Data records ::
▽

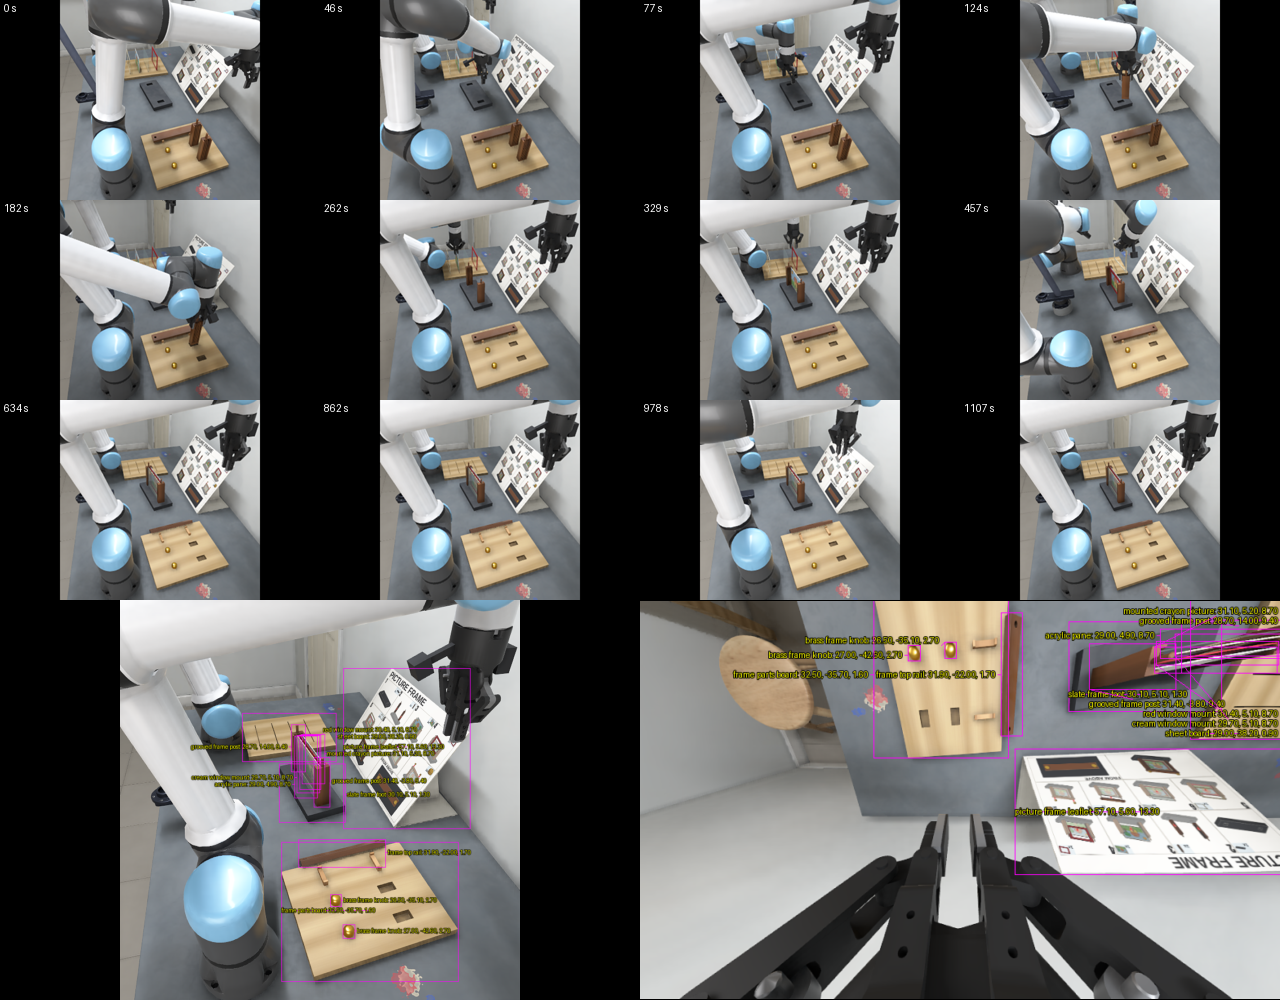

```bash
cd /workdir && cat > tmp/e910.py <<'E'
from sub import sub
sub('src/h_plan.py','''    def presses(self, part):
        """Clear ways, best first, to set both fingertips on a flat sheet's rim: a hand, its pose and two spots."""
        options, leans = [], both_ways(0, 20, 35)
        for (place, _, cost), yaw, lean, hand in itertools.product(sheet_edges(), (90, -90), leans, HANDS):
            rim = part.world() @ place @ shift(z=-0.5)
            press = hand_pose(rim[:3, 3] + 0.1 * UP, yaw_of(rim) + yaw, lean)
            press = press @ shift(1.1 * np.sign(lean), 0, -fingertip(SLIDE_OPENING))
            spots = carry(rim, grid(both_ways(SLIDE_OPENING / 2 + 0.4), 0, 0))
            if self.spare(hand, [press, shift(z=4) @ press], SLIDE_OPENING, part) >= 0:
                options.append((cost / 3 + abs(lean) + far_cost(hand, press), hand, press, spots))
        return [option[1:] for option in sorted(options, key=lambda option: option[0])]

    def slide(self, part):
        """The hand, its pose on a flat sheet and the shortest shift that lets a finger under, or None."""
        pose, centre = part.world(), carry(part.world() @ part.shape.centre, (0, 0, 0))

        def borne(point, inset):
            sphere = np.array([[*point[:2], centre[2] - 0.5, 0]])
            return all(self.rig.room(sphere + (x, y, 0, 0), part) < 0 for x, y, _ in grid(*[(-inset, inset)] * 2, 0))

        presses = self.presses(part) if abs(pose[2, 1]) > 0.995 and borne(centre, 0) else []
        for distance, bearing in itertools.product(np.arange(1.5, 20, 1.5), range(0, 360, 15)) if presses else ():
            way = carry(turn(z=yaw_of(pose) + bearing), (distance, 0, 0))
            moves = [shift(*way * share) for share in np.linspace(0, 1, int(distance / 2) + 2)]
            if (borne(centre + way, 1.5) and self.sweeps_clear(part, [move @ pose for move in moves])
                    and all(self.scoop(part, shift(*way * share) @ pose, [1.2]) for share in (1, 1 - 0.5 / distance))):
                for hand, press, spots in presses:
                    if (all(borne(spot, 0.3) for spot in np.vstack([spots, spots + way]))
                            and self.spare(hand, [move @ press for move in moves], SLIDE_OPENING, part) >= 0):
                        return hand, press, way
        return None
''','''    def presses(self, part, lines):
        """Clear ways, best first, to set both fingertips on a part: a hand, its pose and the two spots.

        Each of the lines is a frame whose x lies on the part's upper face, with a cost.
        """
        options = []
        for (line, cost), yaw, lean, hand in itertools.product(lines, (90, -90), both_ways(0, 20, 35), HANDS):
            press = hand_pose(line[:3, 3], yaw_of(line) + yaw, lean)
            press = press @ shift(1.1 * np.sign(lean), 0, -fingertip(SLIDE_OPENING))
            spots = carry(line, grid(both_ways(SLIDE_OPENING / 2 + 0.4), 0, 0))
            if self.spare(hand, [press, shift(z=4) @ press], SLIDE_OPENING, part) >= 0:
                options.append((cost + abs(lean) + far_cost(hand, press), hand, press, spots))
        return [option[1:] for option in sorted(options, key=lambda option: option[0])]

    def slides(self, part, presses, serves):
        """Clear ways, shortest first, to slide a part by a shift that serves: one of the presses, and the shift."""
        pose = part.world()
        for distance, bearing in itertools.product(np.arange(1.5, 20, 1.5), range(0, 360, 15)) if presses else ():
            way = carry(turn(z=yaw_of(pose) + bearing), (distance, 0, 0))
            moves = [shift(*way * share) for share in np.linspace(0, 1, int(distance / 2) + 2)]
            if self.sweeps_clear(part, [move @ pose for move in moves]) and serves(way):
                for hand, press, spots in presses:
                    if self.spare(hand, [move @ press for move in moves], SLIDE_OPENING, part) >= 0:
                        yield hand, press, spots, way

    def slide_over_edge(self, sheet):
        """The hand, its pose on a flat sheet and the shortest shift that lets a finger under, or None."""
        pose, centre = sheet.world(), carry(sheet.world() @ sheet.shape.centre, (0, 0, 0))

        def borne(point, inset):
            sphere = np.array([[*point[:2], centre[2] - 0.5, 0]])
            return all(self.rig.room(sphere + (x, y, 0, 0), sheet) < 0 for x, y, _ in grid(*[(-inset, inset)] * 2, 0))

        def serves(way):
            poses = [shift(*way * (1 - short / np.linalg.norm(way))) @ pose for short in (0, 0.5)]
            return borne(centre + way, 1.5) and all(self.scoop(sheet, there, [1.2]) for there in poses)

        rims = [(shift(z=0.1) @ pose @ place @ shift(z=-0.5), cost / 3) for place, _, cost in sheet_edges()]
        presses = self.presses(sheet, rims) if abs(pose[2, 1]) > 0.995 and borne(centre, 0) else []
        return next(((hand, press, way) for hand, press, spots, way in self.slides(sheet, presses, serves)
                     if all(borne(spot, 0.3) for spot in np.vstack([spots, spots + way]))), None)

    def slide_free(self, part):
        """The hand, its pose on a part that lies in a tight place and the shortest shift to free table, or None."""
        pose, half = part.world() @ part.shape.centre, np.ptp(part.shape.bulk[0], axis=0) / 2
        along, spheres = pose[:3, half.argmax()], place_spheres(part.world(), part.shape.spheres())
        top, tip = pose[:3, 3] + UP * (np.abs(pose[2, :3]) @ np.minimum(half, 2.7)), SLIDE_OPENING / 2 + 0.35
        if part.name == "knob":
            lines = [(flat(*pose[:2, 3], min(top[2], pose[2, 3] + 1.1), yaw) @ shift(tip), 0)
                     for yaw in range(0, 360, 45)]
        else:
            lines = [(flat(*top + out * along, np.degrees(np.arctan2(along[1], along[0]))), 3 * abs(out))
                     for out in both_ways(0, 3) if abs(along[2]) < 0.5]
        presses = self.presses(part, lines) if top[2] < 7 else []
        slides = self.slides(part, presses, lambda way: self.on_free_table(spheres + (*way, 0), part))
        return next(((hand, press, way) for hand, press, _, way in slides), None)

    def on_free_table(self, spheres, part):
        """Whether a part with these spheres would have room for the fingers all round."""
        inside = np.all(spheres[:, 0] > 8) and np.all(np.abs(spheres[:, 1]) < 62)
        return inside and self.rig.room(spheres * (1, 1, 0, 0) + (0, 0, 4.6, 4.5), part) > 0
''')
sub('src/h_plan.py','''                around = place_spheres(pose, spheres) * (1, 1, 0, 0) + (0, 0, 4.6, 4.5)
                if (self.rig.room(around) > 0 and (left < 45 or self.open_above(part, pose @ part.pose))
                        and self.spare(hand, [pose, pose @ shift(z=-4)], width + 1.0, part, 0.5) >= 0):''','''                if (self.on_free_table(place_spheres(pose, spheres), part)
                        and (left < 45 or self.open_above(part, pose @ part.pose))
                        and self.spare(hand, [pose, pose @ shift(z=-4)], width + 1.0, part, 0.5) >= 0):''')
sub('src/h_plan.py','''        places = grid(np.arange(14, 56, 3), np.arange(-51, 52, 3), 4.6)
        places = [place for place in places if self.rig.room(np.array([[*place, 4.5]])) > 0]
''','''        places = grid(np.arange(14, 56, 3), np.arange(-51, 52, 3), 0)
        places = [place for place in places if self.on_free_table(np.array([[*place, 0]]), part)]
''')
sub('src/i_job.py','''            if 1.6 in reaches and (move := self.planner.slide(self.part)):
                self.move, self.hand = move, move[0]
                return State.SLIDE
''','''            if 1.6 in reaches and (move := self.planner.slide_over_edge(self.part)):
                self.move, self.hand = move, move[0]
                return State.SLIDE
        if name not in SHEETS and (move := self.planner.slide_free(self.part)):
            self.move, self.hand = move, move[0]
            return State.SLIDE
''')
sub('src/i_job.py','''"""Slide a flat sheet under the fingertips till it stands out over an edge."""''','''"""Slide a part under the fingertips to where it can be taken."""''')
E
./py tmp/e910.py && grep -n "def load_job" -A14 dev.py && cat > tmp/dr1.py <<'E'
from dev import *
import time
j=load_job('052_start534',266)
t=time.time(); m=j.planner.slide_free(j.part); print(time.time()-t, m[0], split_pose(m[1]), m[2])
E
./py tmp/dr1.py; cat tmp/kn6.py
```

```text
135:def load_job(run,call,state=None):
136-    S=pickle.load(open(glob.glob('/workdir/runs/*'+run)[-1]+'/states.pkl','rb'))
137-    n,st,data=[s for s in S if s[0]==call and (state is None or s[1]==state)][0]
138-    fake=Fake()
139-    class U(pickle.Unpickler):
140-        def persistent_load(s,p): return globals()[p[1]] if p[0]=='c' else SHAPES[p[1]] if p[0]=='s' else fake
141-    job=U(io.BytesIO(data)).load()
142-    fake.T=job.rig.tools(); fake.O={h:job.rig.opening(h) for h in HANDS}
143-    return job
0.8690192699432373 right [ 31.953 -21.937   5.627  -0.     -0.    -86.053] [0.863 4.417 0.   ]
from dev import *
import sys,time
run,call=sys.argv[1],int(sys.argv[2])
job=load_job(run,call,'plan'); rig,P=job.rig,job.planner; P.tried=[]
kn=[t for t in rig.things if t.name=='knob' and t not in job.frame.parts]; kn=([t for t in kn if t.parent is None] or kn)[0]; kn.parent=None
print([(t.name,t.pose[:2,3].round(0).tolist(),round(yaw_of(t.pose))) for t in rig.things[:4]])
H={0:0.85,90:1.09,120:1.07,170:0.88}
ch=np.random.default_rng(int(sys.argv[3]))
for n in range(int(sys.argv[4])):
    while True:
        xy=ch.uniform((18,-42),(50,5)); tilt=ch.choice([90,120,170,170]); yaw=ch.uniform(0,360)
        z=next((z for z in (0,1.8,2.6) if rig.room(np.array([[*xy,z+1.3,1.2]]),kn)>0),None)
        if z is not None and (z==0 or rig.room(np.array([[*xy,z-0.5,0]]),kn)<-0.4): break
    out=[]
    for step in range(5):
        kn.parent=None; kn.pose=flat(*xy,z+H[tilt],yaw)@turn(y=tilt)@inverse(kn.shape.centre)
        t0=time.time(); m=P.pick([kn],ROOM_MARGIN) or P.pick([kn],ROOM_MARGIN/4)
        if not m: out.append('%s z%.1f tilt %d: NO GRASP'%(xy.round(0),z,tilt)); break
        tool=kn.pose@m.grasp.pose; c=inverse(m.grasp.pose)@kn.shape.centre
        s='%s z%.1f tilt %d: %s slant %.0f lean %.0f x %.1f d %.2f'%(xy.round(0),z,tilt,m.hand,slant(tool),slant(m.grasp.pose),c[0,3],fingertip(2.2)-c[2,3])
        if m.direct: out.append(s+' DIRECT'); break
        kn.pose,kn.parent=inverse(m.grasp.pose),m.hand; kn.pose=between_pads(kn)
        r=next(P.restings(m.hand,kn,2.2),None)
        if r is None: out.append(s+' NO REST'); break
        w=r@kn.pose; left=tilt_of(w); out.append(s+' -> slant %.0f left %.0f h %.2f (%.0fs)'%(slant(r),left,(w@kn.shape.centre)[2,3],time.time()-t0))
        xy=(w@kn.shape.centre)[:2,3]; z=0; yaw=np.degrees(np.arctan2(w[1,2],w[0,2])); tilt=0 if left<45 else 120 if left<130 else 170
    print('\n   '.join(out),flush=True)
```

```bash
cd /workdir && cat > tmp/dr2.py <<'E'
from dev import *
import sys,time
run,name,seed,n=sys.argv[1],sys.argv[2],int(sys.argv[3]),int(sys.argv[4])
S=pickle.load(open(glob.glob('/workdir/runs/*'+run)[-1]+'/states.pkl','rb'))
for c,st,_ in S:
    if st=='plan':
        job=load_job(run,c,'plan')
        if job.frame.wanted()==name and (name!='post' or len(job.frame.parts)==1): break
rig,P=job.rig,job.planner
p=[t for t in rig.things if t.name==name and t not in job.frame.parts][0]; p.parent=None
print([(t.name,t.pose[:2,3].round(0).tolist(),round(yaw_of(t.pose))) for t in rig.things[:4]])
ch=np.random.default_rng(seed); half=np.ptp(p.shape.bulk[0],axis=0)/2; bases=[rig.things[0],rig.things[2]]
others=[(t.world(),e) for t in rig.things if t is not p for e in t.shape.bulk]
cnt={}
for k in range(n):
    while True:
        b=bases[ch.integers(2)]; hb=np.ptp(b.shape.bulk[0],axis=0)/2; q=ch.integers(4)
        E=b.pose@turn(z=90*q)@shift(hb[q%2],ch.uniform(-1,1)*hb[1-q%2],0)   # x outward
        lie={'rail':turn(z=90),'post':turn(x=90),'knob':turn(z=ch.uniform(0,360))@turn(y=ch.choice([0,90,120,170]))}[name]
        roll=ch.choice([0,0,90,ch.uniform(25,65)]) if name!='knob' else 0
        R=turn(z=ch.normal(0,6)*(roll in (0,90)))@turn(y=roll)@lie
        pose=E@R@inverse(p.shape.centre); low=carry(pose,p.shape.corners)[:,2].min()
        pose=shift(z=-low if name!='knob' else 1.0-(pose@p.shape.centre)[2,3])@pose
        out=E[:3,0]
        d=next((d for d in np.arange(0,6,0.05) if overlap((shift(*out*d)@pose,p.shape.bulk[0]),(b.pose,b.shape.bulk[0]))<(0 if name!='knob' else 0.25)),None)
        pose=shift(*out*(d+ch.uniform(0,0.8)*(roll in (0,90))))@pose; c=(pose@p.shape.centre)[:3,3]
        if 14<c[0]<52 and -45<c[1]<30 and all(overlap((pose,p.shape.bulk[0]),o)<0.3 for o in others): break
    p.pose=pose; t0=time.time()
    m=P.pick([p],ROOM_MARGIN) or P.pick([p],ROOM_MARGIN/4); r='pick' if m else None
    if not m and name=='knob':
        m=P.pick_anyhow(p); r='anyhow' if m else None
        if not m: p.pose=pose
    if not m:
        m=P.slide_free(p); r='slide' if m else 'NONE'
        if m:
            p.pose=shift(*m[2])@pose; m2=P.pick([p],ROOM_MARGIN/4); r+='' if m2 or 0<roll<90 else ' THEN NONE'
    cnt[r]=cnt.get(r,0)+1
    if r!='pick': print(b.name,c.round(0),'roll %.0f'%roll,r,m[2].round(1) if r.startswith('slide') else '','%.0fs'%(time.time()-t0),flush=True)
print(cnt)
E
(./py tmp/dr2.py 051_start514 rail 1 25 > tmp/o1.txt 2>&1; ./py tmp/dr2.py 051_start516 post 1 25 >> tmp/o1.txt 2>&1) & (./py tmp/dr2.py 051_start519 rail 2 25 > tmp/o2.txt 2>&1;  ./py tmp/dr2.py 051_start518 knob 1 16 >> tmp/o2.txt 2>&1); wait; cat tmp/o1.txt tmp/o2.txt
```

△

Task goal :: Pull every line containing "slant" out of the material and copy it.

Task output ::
        s='%s z%.1f tilt %d: %s slant %.0f lean %.0f x %.1f d %.2f'%(xy.round(0),z,tilt,m.hand,slant(tool),slant(m.grasp.pose),c[0,3],fingertip(2.2)-c[2,3])
        w=r@kn.pose; left=tilt_of(w); out.append(s+' -> slant %.0f left %.0f h %.2f (%.0fs)'%(slant(r),left,(w@kn.shape.centre)[2,3],time.time()-t0))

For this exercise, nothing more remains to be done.